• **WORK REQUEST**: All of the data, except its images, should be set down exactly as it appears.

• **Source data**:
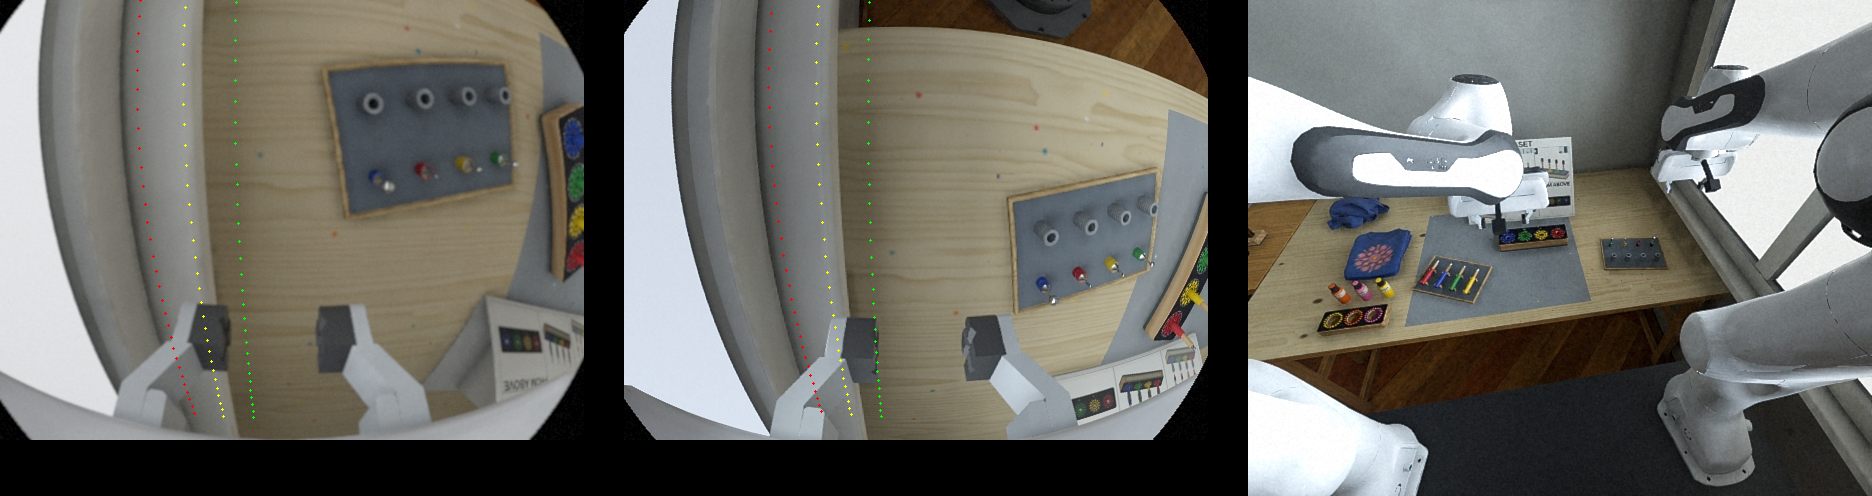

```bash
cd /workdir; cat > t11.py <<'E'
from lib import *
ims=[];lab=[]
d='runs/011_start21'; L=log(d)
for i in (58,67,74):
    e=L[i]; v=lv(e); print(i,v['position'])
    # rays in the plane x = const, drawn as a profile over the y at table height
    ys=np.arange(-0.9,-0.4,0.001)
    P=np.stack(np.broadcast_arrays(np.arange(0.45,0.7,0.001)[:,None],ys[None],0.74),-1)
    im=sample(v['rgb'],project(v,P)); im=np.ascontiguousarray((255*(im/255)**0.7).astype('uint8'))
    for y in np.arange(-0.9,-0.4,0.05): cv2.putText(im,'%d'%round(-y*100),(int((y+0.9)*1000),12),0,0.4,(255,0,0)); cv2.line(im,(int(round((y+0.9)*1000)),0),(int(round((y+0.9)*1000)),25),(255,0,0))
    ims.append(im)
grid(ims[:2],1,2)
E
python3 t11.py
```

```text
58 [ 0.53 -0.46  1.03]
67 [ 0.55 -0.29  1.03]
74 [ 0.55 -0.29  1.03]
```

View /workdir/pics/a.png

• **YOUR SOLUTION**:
```bash
cd /workdir; cat > t11.py <<'E'
from lib import *
ims=[];lab=[]
d='runs/011_start21'; L=log(d)
for i in (58,67,74):
    e=L[i]; v=lv(e); print(i,v['position'])
    # rays in the plane x = const, drawn as a profile over the y at table height
    ys=np.arange(-0.9,-0.4,0.001)
    P=np.stack(np.broadcast_arrays(np.arange(0.45,0.7,0.001)[:,None],ys[None],0.74),-1)
    im=sample(v['rgb'],project(v,P)); im=np.ascontiguousarray((255*(im/255)**0.7).astype('uint8'))
    for y in np.arange(-0.9,-0.4,0.05): cv2.putText(im,'%d'%round(-y*100),(int((y+0.9)*1000),12),0,0.4,(255,0,0)); cv2.line(im,(int(round((y+0.9)*1000)),0),(int(round((y+0.9)*1000)),25),(255,0,0))
    ims.append(im)
grid(ims[:2],1,2)
E
python3 t11.py
```

```text
58 [ 0.53 -0.46  1.03]
67 [ 0.55 -0.29  1.03]
74 [ 0.55 -0.29  1.03]
```

View /workdir/pics/a.png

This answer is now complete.